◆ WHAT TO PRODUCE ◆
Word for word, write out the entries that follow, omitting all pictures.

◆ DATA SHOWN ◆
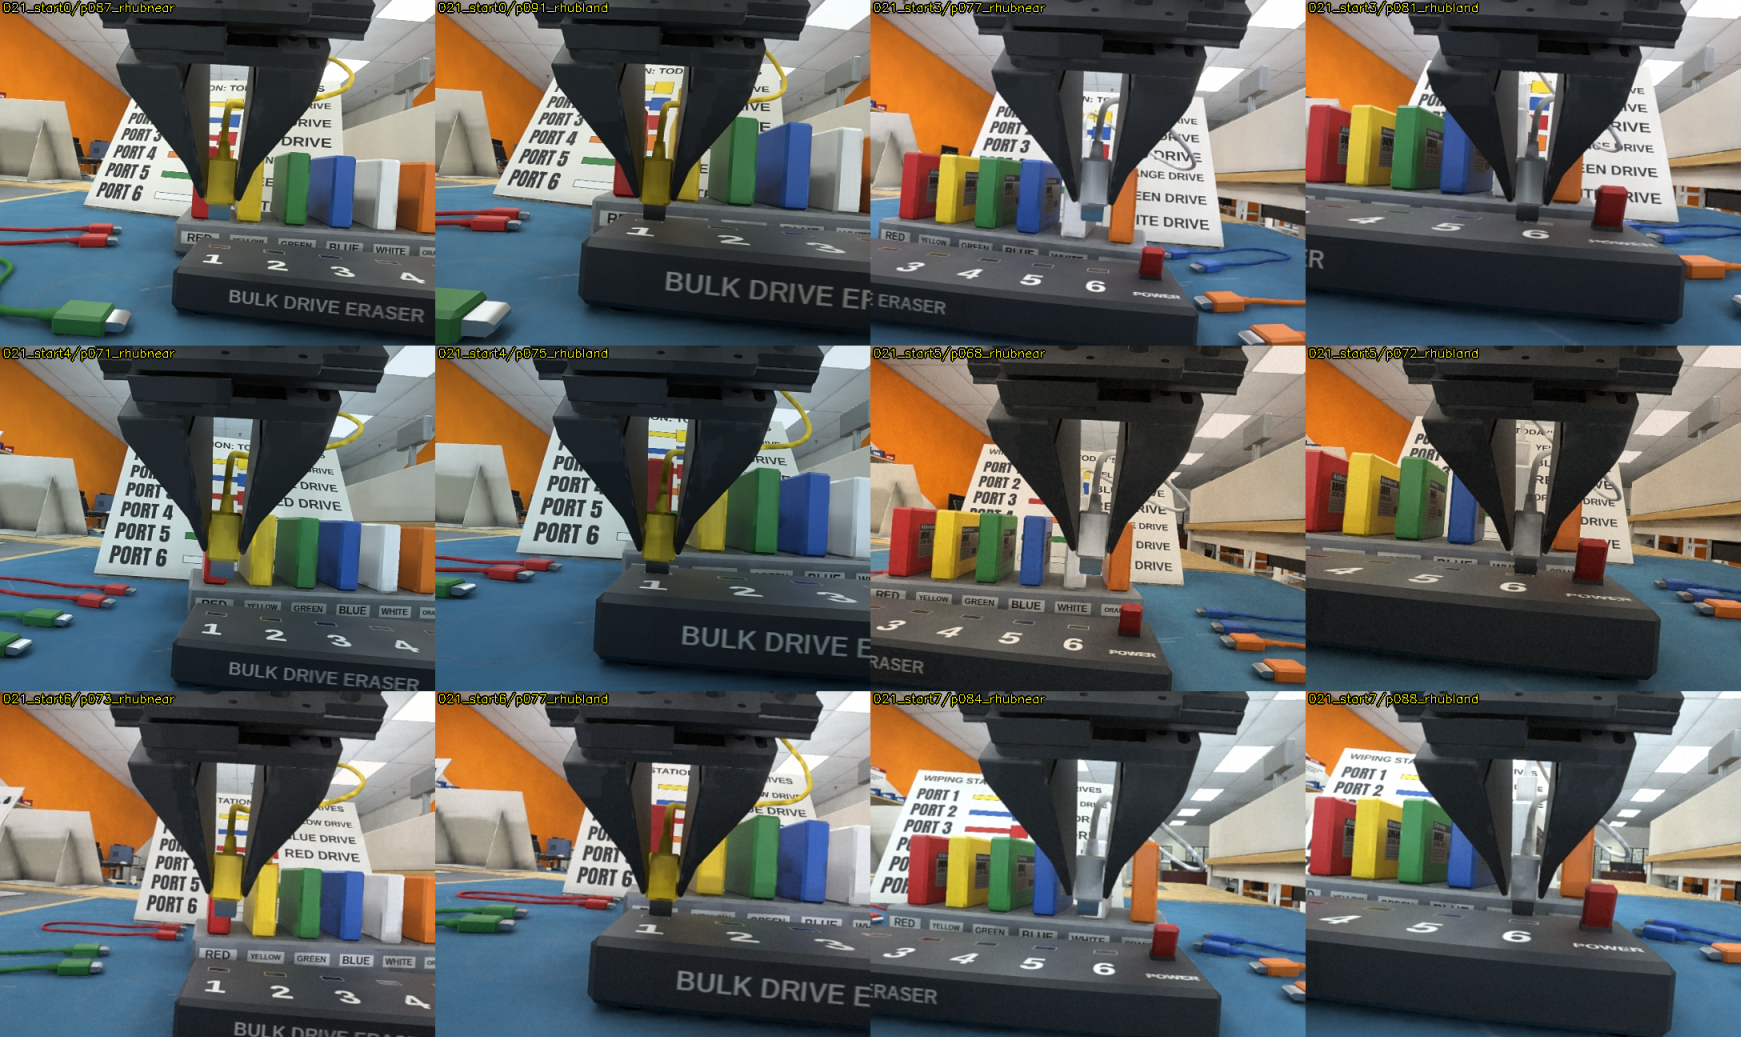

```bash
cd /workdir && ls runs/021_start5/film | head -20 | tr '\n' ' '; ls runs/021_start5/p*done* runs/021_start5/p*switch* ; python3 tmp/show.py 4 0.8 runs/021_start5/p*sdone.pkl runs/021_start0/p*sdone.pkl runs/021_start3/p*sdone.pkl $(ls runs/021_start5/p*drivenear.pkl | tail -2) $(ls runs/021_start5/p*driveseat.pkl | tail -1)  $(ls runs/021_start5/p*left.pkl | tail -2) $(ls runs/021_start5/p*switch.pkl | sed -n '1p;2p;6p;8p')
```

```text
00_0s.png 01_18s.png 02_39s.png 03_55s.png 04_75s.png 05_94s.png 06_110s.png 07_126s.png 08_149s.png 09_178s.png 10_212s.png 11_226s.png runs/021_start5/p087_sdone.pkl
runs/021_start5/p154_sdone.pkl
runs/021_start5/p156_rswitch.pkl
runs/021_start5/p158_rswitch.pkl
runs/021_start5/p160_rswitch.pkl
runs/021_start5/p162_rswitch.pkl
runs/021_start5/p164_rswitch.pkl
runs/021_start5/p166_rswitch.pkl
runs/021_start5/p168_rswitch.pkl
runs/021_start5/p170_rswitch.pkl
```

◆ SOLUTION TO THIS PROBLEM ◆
```bash
cd /workdir && ls runs/021_start5/film | head -20 | tr '\n' ' '; ls runs/021_start5/p*done* runs/021_start5/p*switch* ; python3 tmp/show.py 4 0.8 runs/021_start5/p*sdone.pkl runs/021_start0/p*sdone.pkl runs/021_start3/p*sdone.pkl $(ls runs/021_start5/p*drivenear.pkl | tail -2) $(ls runs/021_start5/p*driveseat.pkl | tail -1)  $(ls runs/021_start5/p*left.pkl | tail -2) $(ls runs/021_start5/p*switch.pkl | sed -n '1p;2p;6p;8p')
```

```text
00_0s.png 01_18s.png 02_39s.png 03_55s.png 04_75s.png 05_94s.png 06_110s.png 07_126s.png 08_149s.png 09_178s.png 10_212s.png 11_226s.png runs/021_start5/p087_sdone.pkl
runs/021_start5/p154_sdone.pkl
runs/021_start5/p156_rswitch.pkl
runs/021_start5/p158_rswitch.pkl
runs/021_start5/p160_rswitch.pkl
runs/021_start5/p162_rswitch.pkl
runs/021_start5/p164_rswitch.pkl
runs/021_start5/p166_rswitch.pkl
runs/021_start5/p168_rswitch.pkl
runs/021_start5/p170_rswitch.pkl
```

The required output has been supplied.